The majority in the 2-1 decision by the 9th U.S. Circuit Court of Appeals did not address whether marriage was a fundamental right available to same-sex couples as well as heterosexuals. But the two judges ruled that California’s Proposition 8 ban did not further “responsible procreation,” which was at the heart of the argument by the ban’s supporters.

California joined the vast majority of U.S. states in outlawing same-sex marriage in 2008, when voters passed the ban known as Proposition 8.

That socially conservative vote by a state more known for hippies and Hollywood was seen as a watershed by both sides of the so-called culture wars, and two gay couples responded by filing the legal challenge currently making its way through the federal courts.

A federal judge in San Francisco struck down Proposition 8 in 2010, and gay marriage opponents appealed that ruling to the 9th U.S. Circuit Court of Appeals.

Opponents and supporters of same-sex marriage both have said they are ready to appeal the decision all the way to the U.S. Supreme Court.

Opponents of gay marriage have not decided whether to ask a larger 9th Circuit panel to hear the matter, or appeal directly to the Supreme Court, Andrew Pugno, general counsel for Protect Marriage and a lawyer on the team defending Prop 8, said by email.

The 9th Circuit’s rules allow at least two weeks before a ruling takes effect, so same sex marriages cannot immediately resume in California, court spokesman Dave Madden said.

BROADER QUESTION NOT AT ISSUE

The 2-1 decision from the 9th U.S. Circuit Court of Appeals featured two judges appointed by Democrats ruling against the ban, while a Republican-appointed judge dissented.

In the ruling, Judge Stephen Reinhardt focused on the unique circumstances of Prop 8 in California.

“Although the Constitution permits communities to enact most laws they believe to be desirable,” Reinhardt wrote, “it requires that there be at least a legitimate reason for the passage of a law that treats different classes of people differently.”

“There was no such reason that Proposition 8 could have been enacted,” Reinhardt wrote.

Backers of Prop 8 had said that it would advance better child-rearing, but Reinhardt said the only effect of the measure was to deny same-sex couples the right to describe their relationship as a “marriage.”

“Proposition 8 therefore could not have been enacted to advance California’s interest in childrearing or responsible procreation,” he wrote, “for it had no effect on the rights of same-sex couples to raise children or on the procreative practices of other couples.”

Judge Michael Daly Hawkins joined Reinhardt’s opinion, while Judge N. Randy Smith dissented from the main constitutional findings.

“The optimal parenting rationale could conceivably be a legitimate governmental interest” for passing the gay marriage ban, wrote Smith. “I cannot conclude that Proposition 8 is ‘wholly irrelevant’ to any legitimate governmental interests.”
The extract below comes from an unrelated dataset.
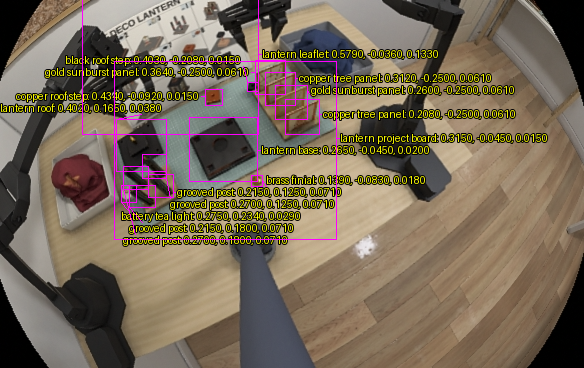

About 40 of the 50 U.S. states had outlawed gay marriage before a California state court ruled in 2008 that a ban was unconstitutional, leading to a summer of gay marriages. But California voters that November decided to change the state constitution to limit marriage to a man and woman.

It provoked some gay rights activists to take a matter that had been waged on a state-by-state basis to federal court, essentially staking the entire agenda on one case. Republican Ted Olson and Democrat David Boies – attorneys who represented George W. Bush and Al Gore, respectively, in the legal case that decided the 2000 presidential election – joined forces to take on Proposition 8 in court.

The U.S. Supreme Court is seen as a more conservative body than the lower courts that have been considering the case. Should the high court eventually decide to hear the case, much may depend on Anthony Kennedy, a Republican-appointed justice who has written important pro-gay rights decisions but has not explicitly endorsed gay marriage.

Six states – New York, Massachusetts, Connecticut, Vermont, New Hampshire and Iowa – allow gay marriage, as does Washington, D.C.

In addition, New Jersey and Washington state are considering legislation to legalize same-sex marriage, and gay rights activists in Maine say they plan to bring the issue to voters in a referendum in that state.